6:54 am today

The Detail: New Zealand goes on strike, again

6:54 am today
Senior Doctors Strike in Auckland.

The senior doctor's strike in September was just one of 22 work stoppages this year. Photo: Kim Baker Wilson / RNZ

New Zealand used to be the poster child of industrial relations, but strikes have become woven into our culture in the last century - and next week's walkouts are set to be some of the largest in modern history.

A week today, New Zealand classrooms will sit empty and hospital wards will fall silent as an estimated 100,000 teachers and medical staff walk off the job, again.

The country has recorded at least 22 official work stoppages this year, with many more rolling or unreported strikes that have brought public services to a crawl. However, the strike action next week is shaping up to be the largest in decades, billed as a mega strike.

Among others, more than 36,000 nurses will walk off the job, while more than 11,500 other healthcare workers and 40,000 teachers will go on strike.

They want safe staffing levels, better pay and conditions, as well as more respect and recognition.

"It seems like how the stars have aligned for the unions is that there could be more than 100 thousand workers participating in industrial action on the same day, and that is a really high number for New Zealand in recent times," says The Post senior political journalist Anna Whyte, who has covered the strike action extensively.

"On what happens next, it's going to be really interesting. We are heading towards December; people don't really want to be striking over Christmas. Let's see what happens on October 23 - what the energy level is like there.

"Some of these unions have been striking - or have been engaged in industrial action or bargaining - for quite some time.

People get fatigued, so maybe that's what the government is hoping for."

The year began with quiet rumblings, with public servants and lab workers staging stop-work meetings over stalled negotiations.

By May, there was an unprecedented moment when more than 5000 senior doctors walked off the job.

Then, in July, a spread of the discontent, with 36,000 nurses, midwives, and health care assistants downing tools for 24 hours in one of the largest strikes of the year.

Education soon followed. Classrooms were abandoned in August as secondary school teachers walked out, forcing thousands of students to stay home.

Then last month, doctors and dentists went back on strike, and Uber drivers joined the action, putting the brakes on driving for a nationwide protest.

The impact was felt right across the country, with elective surgeries postponed, parents juggling childcare during school closures, and commuters stuck or scrambling for alternative transport.

But the strikers remained resolute because behind almost every banner was the same frustration.

"It seems to come down to your own personal circumstance - cost-of-living, inflation, just seeing those increased prices at the supermarket," Whyte tells The Detail.

A land 'without strikes'

It's hard to believe now, but New Zealand used to be known as the "land without strikes" and was the pin-up country for industrial relations.

Victoria University associate professor in law Grant Morris tells The Detail that this dates back to the 1890s, when trade unions started flexing their muscles, forcing the government to pass the Industrial Conciliation and Arbitration Act 1894.

"This is a very, very important piece of legislation ... which is world-leading, groundbreaking and sets the scene for the coming decades," Morris says.

Strikes were avoided because workers and employers submitted their grievances or disputes to an arbitration court, and the binding decision was accepted by both parties.

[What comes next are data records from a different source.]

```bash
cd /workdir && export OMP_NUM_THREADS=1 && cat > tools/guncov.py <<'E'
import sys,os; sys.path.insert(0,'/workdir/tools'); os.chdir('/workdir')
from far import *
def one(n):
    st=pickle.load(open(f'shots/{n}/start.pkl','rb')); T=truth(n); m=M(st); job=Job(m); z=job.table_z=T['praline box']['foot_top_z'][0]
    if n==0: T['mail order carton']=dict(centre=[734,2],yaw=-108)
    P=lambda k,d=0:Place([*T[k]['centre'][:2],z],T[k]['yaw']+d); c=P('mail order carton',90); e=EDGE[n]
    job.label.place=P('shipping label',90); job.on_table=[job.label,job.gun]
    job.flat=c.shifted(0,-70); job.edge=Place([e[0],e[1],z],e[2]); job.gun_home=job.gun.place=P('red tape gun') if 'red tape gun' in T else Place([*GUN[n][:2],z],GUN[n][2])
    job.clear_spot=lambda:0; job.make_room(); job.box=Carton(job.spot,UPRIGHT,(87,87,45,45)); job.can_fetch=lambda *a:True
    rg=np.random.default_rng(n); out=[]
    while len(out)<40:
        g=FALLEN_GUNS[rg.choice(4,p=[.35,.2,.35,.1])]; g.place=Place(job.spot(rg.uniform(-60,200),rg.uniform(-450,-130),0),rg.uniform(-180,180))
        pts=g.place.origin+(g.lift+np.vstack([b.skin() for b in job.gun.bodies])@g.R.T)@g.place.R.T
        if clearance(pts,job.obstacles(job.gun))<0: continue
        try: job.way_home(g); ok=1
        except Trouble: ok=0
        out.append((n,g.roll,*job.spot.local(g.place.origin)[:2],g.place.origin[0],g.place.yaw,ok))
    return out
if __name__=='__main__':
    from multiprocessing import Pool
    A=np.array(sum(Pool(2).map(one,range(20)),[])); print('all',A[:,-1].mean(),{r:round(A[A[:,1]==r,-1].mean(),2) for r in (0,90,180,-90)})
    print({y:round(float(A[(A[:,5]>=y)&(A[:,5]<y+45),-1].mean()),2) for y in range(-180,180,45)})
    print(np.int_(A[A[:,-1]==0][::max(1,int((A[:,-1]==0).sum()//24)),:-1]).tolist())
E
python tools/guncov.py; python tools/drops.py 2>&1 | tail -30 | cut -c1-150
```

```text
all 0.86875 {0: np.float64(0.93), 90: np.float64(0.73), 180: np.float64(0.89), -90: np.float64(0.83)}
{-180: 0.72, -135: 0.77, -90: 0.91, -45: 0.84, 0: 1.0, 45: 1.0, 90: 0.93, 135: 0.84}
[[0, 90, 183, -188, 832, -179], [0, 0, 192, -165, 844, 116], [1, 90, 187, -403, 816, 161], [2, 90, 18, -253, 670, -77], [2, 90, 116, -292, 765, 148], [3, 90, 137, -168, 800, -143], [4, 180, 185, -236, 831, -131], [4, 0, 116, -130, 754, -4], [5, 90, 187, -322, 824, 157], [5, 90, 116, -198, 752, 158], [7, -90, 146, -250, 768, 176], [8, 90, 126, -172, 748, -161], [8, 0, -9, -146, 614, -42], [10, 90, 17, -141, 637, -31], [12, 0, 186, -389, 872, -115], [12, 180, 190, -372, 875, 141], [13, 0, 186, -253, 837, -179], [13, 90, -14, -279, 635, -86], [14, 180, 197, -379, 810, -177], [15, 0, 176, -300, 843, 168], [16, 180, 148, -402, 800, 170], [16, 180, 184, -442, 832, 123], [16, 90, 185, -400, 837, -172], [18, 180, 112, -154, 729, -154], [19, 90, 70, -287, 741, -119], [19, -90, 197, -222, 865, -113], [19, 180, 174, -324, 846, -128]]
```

"New Zealand became known, at least up until World War I, as the land without strikes, and people from overseas and other jurisdictions would come and visit New Zealand to see what we had done and how it was working.

"We were the case study in, perhaps, how to do things in industrial relations."

But Morris says some of the big unions became frustrated by the arbitration process, believing they could get a better deal by striking.

So, in 1912, Waihi miners went on strike - a worker died "in the chaos" - and the following year, 16,000 port and mine workers walked off the job for six weeks.

Then, the wars and depression put picket line protests on the back burner, but after World War II, unions decided it was time to "flex their muscles" again, Morris says, and by 1951, the "most famous - or infamous - strike in New Zealand's history" began.

The waterfront strike lasted 151 days, and at its peak, 22 thousand wharfies were involved.

Then in 1979, the country's biggest strike, in terms of numbers, involved more than 300,000 workers.

"[This was] New Zealand's only general national strike," Morris says.

"It's important to note that this could happen in 1979 because one group of workers has an issue and others can sympathy strike, but there is no longer the ability to sympathy strike under the Employment Relations Act 2000."

Fast forward nearly 50 years, and 2025 may well be remembered as the year New Zealand stopped and a new generation of workers discovered the power of walking off the job together.